Het kabinet wil bevorderen dat de ideeën van de Werkgroep Koopmans om te komen tot een betere kwaliteit van de communautaire regelgeving op Europees niveau ingang vinden. Het tijdstip daarvoor is thans gunstig in het zicht van de komende Intergouvernementele Conferentie tot wijziging van het Unieverdrag (IGC) en in verband met de aandacht op Europees niveau voor de onderwerpen fraudebestrijding en deregulering1.

Zoals aangeduid in de vierde nota die de regering aan de Tweede Kamer heeft toegezonden in het kader van de voorbereiding van de IGC, getiteld «Institutionele hervorming van de Europese Unie» zal de regering de kwaliteit van de EG-regelgeving in de IGC aan de orde stellen. Hierbij wordt gedacht aan een voorziening die verzekert dat alle EU-regelgeving aan een kwaliteitstoets wordt onderworpen, gedurende en na de onderhandelingen.

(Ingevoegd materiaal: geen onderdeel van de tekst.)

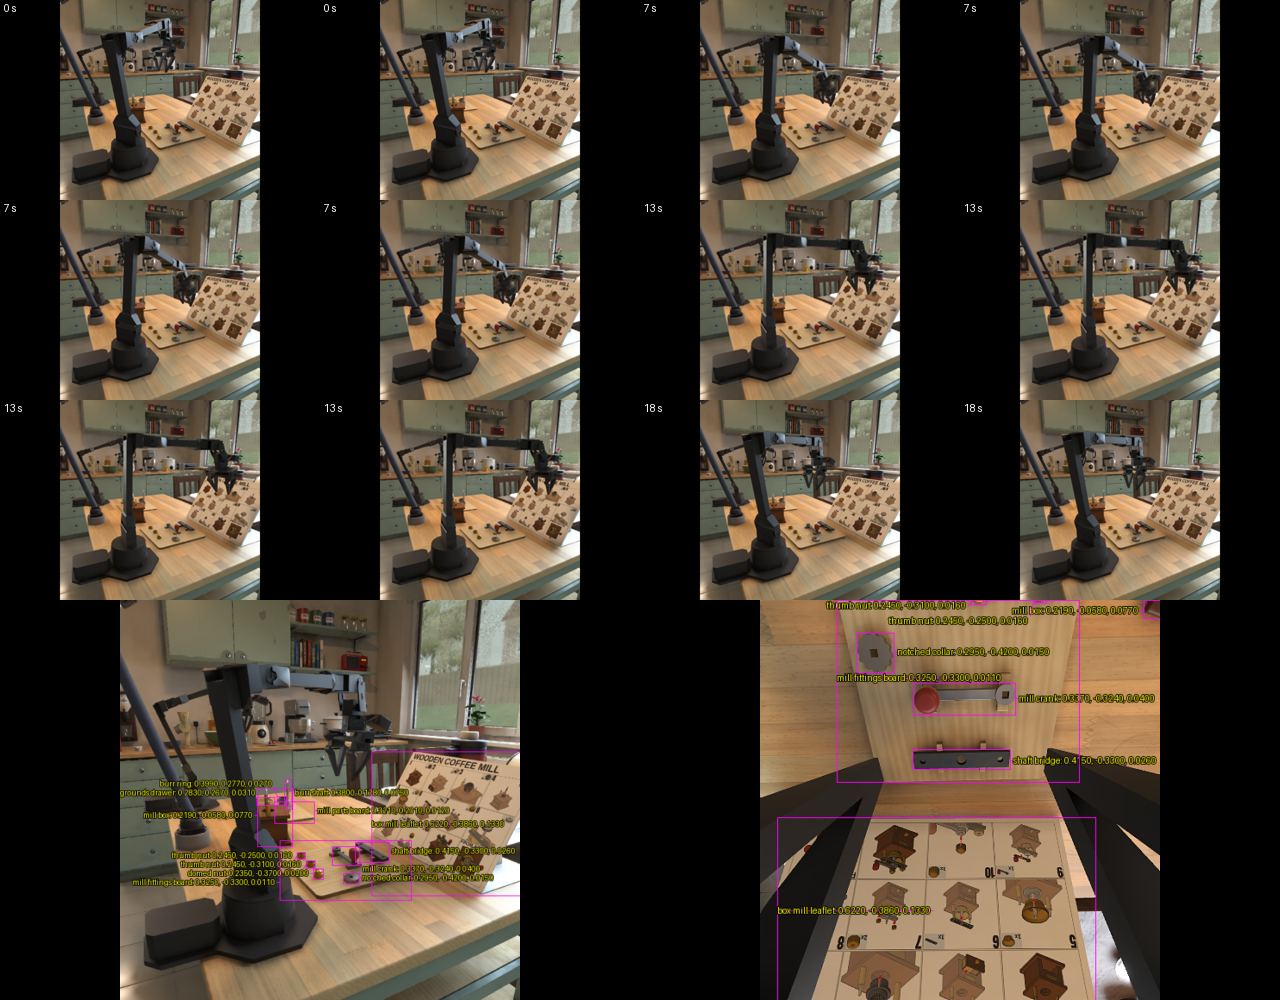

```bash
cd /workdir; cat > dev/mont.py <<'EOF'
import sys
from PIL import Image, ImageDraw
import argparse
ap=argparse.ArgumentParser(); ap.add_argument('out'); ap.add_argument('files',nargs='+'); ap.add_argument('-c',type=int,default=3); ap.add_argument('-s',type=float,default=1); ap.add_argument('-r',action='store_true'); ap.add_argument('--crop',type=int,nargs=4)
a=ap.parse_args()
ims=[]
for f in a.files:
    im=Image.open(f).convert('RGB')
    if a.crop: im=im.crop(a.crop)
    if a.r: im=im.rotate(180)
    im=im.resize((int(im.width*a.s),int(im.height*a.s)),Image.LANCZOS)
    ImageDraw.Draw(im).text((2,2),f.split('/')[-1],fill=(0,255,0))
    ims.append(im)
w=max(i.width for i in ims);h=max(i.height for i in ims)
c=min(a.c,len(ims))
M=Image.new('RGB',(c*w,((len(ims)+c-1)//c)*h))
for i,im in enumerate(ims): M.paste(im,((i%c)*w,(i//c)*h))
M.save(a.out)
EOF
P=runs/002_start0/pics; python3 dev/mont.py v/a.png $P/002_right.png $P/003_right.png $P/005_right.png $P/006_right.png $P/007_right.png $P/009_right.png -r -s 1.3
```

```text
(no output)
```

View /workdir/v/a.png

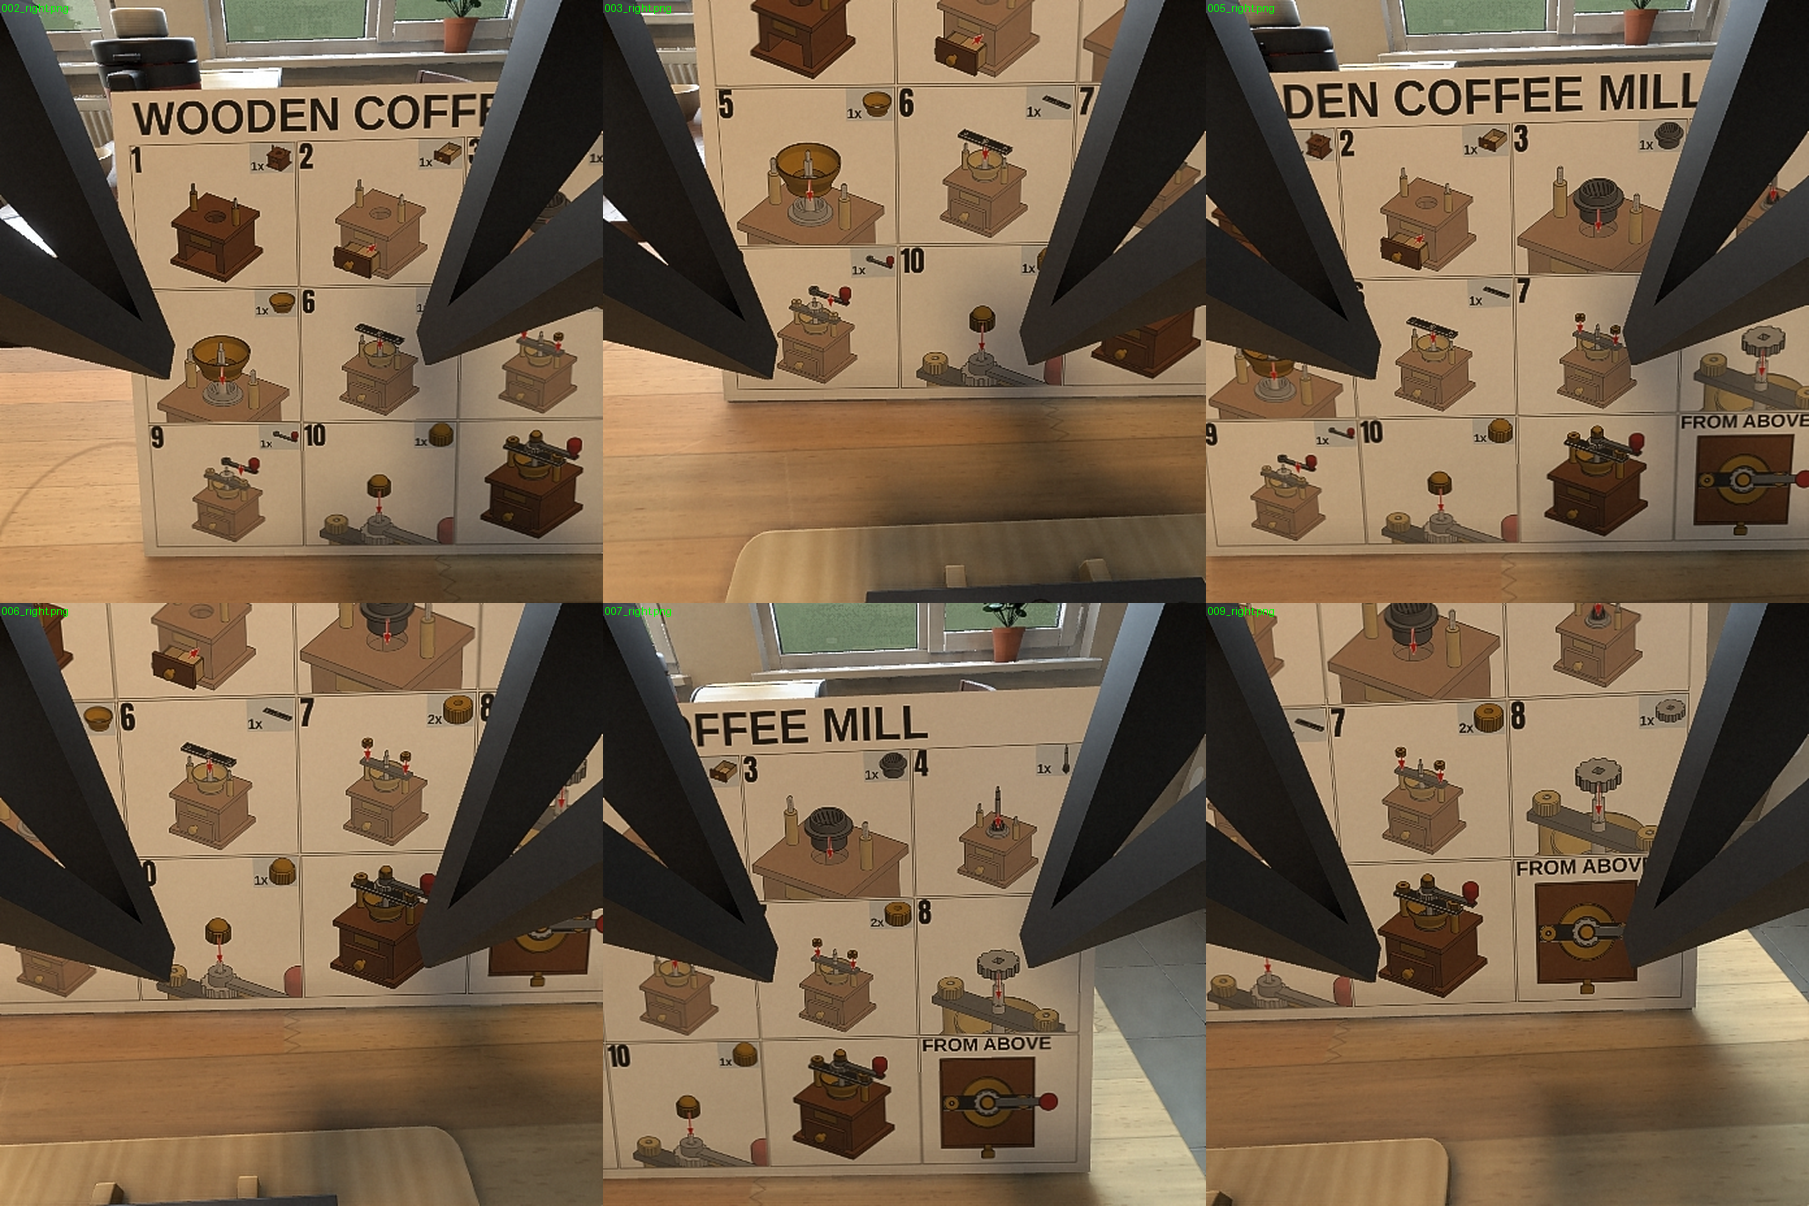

In een verklaring bij het Verdrag van Maastricht is voorts overeengekomen, dat de IGC zal nagaan in hoeverre de indeling van de communautaire besluiten kan worden herzien met het oog op de vaststelling van een passende hiërarchie tussen de onderscheiden categorieën van besluiten. Zoals aangeduid in voornoemde nota zal de regering overleg voeren met de andere lid-staten om te komen tot initiatieven die leiden tot een duidelijke normenhiërarchie in de Unie. De Staatssecretaris van Buitenlandse Zaken, die deelneemt aan de werkzaamheden van de groep van persoonlijk vertegenwoordigers van de Ministers van Buitenlandse Zaken ter voorbereiding van de IGC, zal in deze «Reflectiegroep» de thema's kwaliteit van wetgeving en de invoering van een normenhiërarchie in de Unie inbrengen.

De ideeën uit het rapport van de Werkgroep Koopmans kunnen hierbij van Nederlandse zijde worden ingebracht.

Parallel aan de werkzaamheden ten behoeve van de komende IGC, die zich uiteindelijk alleen met de tekst van het EU-Verdrag zal bezighouden, zal het onderwerp kwaliteit van de EG-regelgeving aan de hand van de ideeën uit het rapport van de Werkgroep Koopmans onder de aandacht van de andere lidstaten en de instellingen van de Europese Unie worden gebracht. Dit met als doel de geesten rijp te maken voor niet alleen opneming van een bepaling inzake kwaliteit van communautaire regelgeving in het EU-Verdrag of elders, maar ook de uitwerking daarvan in richtsnoeren voor de opstelling van regelgeving, die alle drie instellingen gelijkelijk zullen binden.

De Minister van Justitie,

W. Sorgdrager


XNoot
1

Ter inzage gelegd bij de afdeling Parlementaire Documentatie.

XNoot
1

The Internal Market after 1992; Meeting the Challenge – Report to the EEC Commission by the High Level Group on the Operation of the lnternal Market.

XNoot
2

PbEG 1993, C 166.

XNoot
1

In 1994 is door de Europese Commissie de zgn. Molitorgroep (Molitor Group on Legislative and Administrative Simplification in the European Union) ingesteld met als opdracht communautaire en nationale regelgeving in brede zin te identificeren die onnodig belemmerend of kostenverhogend werkt op de economische groei, het functioneren van de interne markt en het scheppen van werkgelegenheid. Zij beslaat uit onafhankelijke deskundigen uit de verschillende lid-staten, afkomstig uit het bedrijfsleven, de vakbeweging en de wetenschap.

Het eindrapport van de groep is door de Commissie aan de Europese Raad in Cannes aangeboden. Het rapport bevat een groot aantal, meer of minder concrete, aanbevelingen voor deregulering en voor vereenvoudiging en verbetering van de kwaliteit van regelgeving. De Europese Raad heeft kennis genomen van het rapport en heeft de Commissie gevraagd met concrete voorstellen te komen ter nadere uitwerking.